There are also positive countervailing forces in the opposite direction of the Fed’s robust tightening actions, both monetary and balance sheet. Massive government spending from President Biden’s three significant legislative accomplishments is starting to permeate through the economy. The other positive force is the alleviation of that supply chains stressed by the pandemic normalizing.
Furthermore, if recent visits by Secretaries Yellen or Blinken yield any positive results in alleviating economic tensions, this could also be a positive force in the Fed’s corner. Cooling economic tensions and reducing tariffs or export bans would be disinflationary.
Risks and Where I Could Be Wrong
Generally, this week is fraught with risk because of the high profile Technology earnings occurring concurrently and after the Fed decision. Given the prolific rise of the “Magnificent Seven,” any earnings misses could result in some tactical market carnage. Still, given the size of these firms and the persistent strength of the consumer, I think it’s possible that Big Tech will outperform and even shows some AI chops that shareholders like.
The Conference Board
Of course, if I’m wrong, and there’s a lousy data print that shows inflation persistently high, I could be wrong. The lag of monetary policy could suddenly hit the economy like a linebacker and knock the ball out of the bull’s hands. This is certainly a possibility. Furthermore, if the following risks ignite recession and panic, it could squash my thesis.
- Monetary policy lag and QT cause a rapid reversal of economic conditions.
- Debt-strapped companies start to buckle under the weight of higher rates, causing unemployment and diminished energy demand.
- Inflation returns.
- Fed policy error.
- Escalation of geopolitical tensions.
- OPEC.
Despite the risks, I’m increasingly confident that building animal spirits in the market will help climb the wall of worry. Yet, the slowing labor market and flat or flattish growth should be able to keep a lid on inflation. The consumer could buckle under the weight of rates as well, as some evidence shows is occurring in the housing market. Hard landings occurred in 1970, 1974, 1980, 1990, and 2008. This year could very well join their ranks.
Conclusion
Increasingly, there are growing calls that a soft landing is becoming possible because the data supports it.

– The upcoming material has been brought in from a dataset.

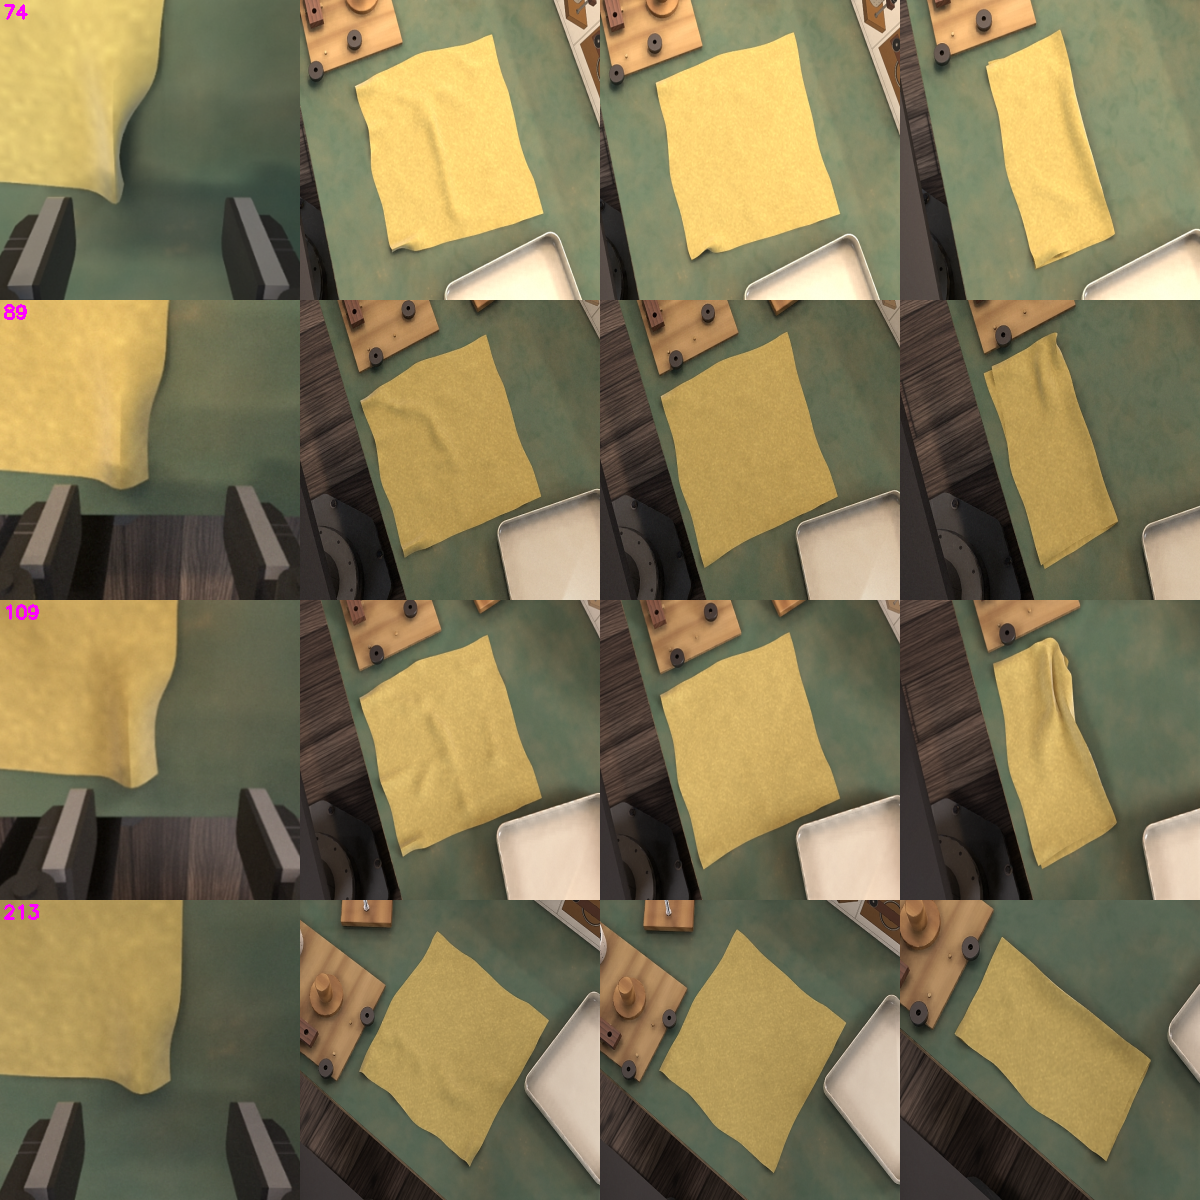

In May, June, and July, you can count the number of bad data releases on the one hand, and that is saying a lot given the tumultuous ride we’ve had since COVID. But that’s the thing; COVID is diminishing in the rearview mirror. With it is the historical significance of a lot of data that occurred before the cycle.
What this effectively means is that people are flying blind and that it is tough to orient yourself as to where we are in the economic cycle. However, countervailing economic forces are making a soft landing that might seem impossible by some vantage points much more likely. Part of the gap here is perception. The data is repeatedly coming in positive, but the sentiment remains negative. Bull markets begin on pessimism, and this is still evident in institutional positioning.
The upcoming Fed meeting may contain hawkish rhetoric from Powell trying to wrangle a coalition amongst the uncertainty. However, I still think this is likely the last hike in a brutal Fed hiking cycle. The data points to extraordinary resilience in the US consumer and economy, suggesting a soft landing is increasingly likely.